Wei Nie

Preparation of ultrafine fast-dissolving feruloyl-oleyl-glycerol-loaded polyvinylpyrrolidone fiber mats via electrospinning

Fast-dissolving drug delivery membranes for poorly water-soluble drugs were prepared by electrospinning using feruloyl-oleyl-glycerol (FOG) as a model drug and polyvinylpyrrolidone (PVP) K90 as a polymer matrix in a mixed solvent of chloroform/ethanol (4:1, v/v). Results from Fourier-transform infrared spectroscopy (FT-IR) illustrated good compatibility between FOG and PVP as well as a good distribution of FOG within the fibers. The morphology and diameter of the fibers were influenced by the concentration of PVP and the applied voltage. When the PVP concentration was 5% (w/v) and the applied voltage was 14 kV, uniform and smooth fibers were obtained, with diameter 700-800 nm. Wetting time assays confirmed fast-dissolving properties with the average dissolution time for FOG-loaded PVP fiber membranes being 2.0±1.5 s. These results demonstrate the potential of electrospinning solid dispersions to improve the dissolution profile of poorly water-soluble drugs.

Electrospun zein–PVP fibre composite and its potential medical application

Abstract Electrospun zein–polyvinylpyrrolidone (PVP) ultrafine fibres containing varying polymer ratios were prepared and characterised. Ketoprofen was used as a model drug incorporated into the polymer system. The fibre morphologies, the composite physical states and their interactions were investigated using scanning electron microscopy (SEM), differential scanning calorimetry (DSC), X-ray diffraction (XRD), and Fourier transform infrared (FTIR) spectroscopy. Scanning electron microscopy observations revealed that ketoprofen was well distributed in the polymer matrix. Both the surface and cross-sections of fibres were homogeneous, although they characteristically became rounder as the content of PVP in the composite increased. Results from FTIR, DSC and XRD suggested that ketoprofen exist as an amorphous solid dispersion state in the matrix. The influence of zein-to-PVP content on the drug release profiles was investigated using in vitro dissolution tests under controlled conditions. The results prove that ketoprofen release rates increased at a higher PVP level. The present research demonstrates that zein can be introduced into a fibre composite that effectively has the potential to act as matrix for drug release. This is the first report of zein acting in this context.

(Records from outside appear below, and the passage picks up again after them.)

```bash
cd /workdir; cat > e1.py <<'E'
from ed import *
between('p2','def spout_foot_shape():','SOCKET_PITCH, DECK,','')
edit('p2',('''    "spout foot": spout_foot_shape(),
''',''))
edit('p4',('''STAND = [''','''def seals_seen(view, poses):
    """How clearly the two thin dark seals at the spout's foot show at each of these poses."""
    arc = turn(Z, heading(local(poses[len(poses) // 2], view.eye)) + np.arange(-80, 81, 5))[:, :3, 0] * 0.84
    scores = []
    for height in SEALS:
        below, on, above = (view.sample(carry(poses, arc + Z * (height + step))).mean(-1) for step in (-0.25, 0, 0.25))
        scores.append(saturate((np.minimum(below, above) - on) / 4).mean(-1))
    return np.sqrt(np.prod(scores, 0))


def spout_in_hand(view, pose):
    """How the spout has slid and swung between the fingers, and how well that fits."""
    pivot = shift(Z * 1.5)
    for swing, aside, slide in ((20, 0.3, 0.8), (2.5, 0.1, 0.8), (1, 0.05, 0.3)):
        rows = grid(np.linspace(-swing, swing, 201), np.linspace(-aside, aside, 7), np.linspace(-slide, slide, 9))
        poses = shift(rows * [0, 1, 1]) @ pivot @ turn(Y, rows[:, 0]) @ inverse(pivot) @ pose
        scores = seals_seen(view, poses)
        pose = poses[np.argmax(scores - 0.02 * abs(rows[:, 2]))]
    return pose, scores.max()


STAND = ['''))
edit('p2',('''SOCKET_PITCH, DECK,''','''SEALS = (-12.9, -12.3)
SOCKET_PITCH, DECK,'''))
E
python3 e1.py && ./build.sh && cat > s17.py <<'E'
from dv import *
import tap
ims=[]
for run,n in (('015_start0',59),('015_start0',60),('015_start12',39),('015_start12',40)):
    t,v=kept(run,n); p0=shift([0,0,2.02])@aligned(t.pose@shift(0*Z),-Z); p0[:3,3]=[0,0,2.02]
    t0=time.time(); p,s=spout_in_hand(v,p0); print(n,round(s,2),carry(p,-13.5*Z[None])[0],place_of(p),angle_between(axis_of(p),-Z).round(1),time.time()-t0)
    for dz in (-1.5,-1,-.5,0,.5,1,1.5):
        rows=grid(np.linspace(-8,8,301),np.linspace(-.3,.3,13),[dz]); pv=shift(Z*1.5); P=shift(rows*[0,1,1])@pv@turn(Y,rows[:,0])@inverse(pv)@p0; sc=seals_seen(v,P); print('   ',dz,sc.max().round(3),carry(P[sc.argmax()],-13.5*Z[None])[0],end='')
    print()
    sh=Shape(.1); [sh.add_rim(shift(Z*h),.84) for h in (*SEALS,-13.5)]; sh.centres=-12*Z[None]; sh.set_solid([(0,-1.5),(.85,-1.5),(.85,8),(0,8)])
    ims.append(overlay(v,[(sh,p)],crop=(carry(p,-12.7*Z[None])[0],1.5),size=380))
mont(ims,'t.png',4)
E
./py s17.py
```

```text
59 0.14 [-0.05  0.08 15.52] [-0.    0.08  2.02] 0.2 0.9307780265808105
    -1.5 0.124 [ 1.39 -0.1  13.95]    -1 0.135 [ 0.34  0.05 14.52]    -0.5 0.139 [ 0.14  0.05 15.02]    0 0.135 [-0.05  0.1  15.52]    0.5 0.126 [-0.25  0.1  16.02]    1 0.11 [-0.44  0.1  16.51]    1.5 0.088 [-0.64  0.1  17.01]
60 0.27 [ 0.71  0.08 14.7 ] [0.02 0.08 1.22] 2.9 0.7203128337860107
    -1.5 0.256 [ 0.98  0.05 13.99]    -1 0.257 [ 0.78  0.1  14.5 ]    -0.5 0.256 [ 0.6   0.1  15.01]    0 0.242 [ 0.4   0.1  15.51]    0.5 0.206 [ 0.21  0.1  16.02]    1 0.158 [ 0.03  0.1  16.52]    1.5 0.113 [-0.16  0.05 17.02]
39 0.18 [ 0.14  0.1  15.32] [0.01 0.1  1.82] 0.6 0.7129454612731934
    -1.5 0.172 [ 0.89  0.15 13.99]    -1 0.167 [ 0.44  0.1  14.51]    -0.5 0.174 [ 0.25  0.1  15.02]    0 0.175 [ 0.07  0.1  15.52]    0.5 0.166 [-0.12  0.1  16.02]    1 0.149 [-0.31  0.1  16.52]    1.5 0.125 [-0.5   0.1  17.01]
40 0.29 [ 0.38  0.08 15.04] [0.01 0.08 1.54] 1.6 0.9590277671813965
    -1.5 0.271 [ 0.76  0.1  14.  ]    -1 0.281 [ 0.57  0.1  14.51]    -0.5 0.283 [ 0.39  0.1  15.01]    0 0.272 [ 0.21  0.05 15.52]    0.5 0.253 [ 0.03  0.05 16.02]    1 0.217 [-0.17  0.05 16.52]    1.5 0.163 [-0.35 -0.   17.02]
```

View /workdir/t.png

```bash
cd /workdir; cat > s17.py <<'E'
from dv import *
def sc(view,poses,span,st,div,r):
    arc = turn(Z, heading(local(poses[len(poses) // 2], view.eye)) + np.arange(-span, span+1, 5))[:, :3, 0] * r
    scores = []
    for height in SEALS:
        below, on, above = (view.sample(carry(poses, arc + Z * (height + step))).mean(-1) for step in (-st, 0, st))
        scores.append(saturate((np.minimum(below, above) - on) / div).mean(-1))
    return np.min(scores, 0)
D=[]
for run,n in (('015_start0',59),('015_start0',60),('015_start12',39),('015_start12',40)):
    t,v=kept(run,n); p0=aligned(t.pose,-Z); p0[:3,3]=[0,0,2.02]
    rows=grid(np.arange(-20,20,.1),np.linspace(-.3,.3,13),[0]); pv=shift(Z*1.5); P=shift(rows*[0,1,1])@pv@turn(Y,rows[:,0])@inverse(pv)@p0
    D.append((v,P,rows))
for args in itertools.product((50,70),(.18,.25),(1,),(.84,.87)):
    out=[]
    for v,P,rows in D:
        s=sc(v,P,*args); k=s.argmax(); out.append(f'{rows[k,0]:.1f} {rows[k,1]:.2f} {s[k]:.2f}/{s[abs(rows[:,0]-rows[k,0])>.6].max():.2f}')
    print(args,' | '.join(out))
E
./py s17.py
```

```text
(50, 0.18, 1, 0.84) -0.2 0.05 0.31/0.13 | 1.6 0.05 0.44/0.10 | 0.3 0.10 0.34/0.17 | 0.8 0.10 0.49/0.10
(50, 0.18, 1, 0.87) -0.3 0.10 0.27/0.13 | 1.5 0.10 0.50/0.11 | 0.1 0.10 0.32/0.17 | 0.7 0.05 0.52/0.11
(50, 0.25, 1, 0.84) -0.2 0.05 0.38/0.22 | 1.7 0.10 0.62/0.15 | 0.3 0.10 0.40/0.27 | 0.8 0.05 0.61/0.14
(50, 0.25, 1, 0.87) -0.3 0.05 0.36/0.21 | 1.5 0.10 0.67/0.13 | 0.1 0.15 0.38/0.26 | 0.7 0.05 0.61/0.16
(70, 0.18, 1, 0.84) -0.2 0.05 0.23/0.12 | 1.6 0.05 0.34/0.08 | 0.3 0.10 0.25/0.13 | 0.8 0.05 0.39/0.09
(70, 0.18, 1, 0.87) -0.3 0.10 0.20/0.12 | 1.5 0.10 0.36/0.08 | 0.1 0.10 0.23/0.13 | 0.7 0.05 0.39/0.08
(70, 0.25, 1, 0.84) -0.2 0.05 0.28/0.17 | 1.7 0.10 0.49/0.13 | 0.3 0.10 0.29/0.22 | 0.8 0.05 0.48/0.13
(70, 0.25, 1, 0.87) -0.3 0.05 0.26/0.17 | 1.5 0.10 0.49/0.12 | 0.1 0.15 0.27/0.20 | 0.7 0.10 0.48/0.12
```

Fast Dissolution Nanofiber Membrane of Ferulic Acid Prepared Using Electrospinning

Fast dissolution nanofiber membranes were prepared using electrospinning process with Ferulic Acid (FA)--a traditional Chinese medicine as the active pharmaceutical ingredients and a pharmaceutical hydrophilic polymer--polyvinylpyrrolidone K30 as the filament-forming matrix. Field Emission Scanning Electronic Microscopy (FE-SEM), Differential Scanning Calorimetry (DSC), Attenuated Total Reflection Fourier-transform infrared spectra (ATR-FTIR) and in vitro dissolving tests were carried out to characterize the nanofiber membranes. The FE-SEM observations informed that the nanofiber membranes had a uniform structure and smooth surface with a diameter range of 600~800 nm. No any spinning spindles or phase separated drug particles could be discriminated. The results from DSC and ATR-FTIR indicated that the drug had good compatibility with the polymer, the drug was well distributed in the nanofiber membranes as an amorphous physical status through the hydrogen bonding between the C=O group of PVP and -OH group of FA. The in vitro dissolution tests showed that the nanofiber membranes dissolved very quickly, leading to the improving dissolution profiles of the loaded FA. The electrospun nanofiber membranes prepared from pharmaceutical hydrophilic polymers are able to provide novel strategy for ehnancing the dissolution rate of poorly water-soluble traditional Chinese medicine.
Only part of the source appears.